Many writers use trigger warnings as a matter of course. There’s one on McEwan’s article, for example, and one on this piece by Soraya Chemaly at the Huffington Post. Some commenters, though, argue that the warnings aren’t all that helpful. Amanda Marcotte, for example, notes that

“I write often about difficult subjects like rape and abortion, but I never use trigger warnings. My experience is that the audience can do a better job than I can at figuring out what kind of content will upset them by reading the headline than I ever could randomly guessing what blog posts count as triggering.”

Along the same lines, Jill Filopovic points out that PTSD “triggers are often unpredictable and individually specific — a certain smell, a particular song.” Trigger warnings suggest that you can protect people from traumatic reactions, which isn’t necessarily the case.

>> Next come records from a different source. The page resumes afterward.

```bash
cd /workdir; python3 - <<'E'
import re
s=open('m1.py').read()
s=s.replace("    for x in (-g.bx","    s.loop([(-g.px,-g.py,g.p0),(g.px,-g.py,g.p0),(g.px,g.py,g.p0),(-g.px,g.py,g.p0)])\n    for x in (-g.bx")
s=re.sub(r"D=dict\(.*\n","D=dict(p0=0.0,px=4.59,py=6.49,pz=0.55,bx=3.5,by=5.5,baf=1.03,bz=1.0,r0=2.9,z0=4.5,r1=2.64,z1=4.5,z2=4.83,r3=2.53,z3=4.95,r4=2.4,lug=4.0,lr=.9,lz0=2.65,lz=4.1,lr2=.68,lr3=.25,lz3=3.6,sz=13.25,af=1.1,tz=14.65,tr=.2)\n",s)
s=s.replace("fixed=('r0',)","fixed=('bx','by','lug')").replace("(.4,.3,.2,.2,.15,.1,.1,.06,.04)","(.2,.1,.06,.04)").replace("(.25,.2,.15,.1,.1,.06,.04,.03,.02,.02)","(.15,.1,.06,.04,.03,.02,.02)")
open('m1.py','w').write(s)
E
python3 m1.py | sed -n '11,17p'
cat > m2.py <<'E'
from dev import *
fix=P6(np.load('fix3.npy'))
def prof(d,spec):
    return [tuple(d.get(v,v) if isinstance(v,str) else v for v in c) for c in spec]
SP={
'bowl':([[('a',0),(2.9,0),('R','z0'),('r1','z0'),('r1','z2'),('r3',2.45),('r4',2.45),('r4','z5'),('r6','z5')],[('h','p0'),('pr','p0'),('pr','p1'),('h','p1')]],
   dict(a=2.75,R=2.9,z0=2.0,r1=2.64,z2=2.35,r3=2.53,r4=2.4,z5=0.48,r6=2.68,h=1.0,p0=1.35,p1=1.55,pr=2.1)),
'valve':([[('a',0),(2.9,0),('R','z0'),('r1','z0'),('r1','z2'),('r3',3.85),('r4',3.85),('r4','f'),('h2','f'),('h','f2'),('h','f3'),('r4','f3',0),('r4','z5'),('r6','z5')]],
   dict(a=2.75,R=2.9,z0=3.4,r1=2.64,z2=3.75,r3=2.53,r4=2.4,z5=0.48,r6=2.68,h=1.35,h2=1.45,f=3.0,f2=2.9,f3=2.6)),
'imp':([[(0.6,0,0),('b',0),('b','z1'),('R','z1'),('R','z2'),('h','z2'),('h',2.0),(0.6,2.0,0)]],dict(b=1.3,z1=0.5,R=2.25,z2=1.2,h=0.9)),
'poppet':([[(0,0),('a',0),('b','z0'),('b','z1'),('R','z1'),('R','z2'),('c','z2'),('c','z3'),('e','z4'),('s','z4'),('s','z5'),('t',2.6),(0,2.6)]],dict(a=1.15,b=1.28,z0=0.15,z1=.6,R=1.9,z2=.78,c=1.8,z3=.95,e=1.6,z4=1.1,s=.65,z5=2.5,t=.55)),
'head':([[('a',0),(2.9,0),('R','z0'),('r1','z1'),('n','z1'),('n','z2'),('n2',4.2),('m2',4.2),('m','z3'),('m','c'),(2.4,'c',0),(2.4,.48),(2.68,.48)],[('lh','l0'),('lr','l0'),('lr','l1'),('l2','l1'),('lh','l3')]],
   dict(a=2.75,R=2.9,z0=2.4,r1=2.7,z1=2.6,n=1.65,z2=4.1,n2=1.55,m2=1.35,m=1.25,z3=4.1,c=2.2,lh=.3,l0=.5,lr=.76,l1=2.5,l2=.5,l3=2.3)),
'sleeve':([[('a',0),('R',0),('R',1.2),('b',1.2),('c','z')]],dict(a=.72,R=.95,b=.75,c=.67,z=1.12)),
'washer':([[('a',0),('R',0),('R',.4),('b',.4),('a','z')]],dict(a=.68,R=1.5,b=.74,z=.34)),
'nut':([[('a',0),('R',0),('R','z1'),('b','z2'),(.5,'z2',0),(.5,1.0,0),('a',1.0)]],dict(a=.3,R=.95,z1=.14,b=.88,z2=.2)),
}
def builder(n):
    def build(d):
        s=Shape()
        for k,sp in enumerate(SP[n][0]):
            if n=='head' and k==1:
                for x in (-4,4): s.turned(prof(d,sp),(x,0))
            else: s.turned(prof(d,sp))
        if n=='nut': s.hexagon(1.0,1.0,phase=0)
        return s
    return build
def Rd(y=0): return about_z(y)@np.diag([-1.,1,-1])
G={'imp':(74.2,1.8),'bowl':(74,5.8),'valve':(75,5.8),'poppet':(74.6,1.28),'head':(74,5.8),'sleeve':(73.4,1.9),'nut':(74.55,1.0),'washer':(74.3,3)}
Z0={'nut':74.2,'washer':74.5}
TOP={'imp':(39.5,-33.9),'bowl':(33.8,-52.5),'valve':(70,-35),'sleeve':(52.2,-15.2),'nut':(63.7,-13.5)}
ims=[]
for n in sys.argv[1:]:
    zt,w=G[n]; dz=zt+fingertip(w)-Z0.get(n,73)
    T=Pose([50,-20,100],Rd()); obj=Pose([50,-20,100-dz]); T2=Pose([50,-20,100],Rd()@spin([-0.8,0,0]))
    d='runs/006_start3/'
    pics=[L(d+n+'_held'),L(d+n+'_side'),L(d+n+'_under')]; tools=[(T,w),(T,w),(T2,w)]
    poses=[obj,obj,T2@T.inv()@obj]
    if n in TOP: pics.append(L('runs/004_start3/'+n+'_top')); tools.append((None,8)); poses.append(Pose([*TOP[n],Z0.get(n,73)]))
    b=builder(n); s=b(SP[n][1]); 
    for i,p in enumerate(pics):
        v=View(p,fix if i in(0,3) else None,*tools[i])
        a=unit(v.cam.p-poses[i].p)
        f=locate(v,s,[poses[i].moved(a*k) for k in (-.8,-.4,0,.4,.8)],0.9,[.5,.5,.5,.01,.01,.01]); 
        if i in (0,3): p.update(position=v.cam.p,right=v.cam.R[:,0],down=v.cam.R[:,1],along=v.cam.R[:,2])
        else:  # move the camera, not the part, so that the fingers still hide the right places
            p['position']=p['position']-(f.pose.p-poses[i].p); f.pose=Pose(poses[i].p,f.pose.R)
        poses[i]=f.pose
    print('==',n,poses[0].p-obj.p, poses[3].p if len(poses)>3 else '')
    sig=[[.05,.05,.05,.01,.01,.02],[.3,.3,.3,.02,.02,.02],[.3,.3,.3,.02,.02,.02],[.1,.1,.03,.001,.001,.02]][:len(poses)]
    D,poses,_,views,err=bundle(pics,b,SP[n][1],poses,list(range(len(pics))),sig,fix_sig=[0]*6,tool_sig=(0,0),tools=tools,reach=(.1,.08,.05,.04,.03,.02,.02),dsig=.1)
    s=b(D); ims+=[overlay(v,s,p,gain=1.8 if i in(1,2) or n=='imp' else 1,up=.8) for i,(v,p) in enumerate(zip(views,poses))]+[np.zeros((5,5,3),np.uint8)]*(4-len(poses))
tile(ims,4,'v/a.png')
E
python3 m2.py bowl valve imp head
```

Filopovic agrees that it’s reasonable to provide warnings for the most common triggers like sexual assault or eating disorders on feminist blogs. She and others,  however, have become worried that the use of trigger warnings is moving off the internet and into other real-life venues, especially college classrooms.   Oberlin College (my alma mater) has recently put out an official discussion of triggers, advising faculty to “strongly consider” making “triggering material” optional for students. Among the books that were suggested as being triggering was Chinua Achebe’s classic Things Fall Apart, which Oberlin warns might “trigger readers who have experienced racism, colonialism, religious persecution, violence, suicide and more.”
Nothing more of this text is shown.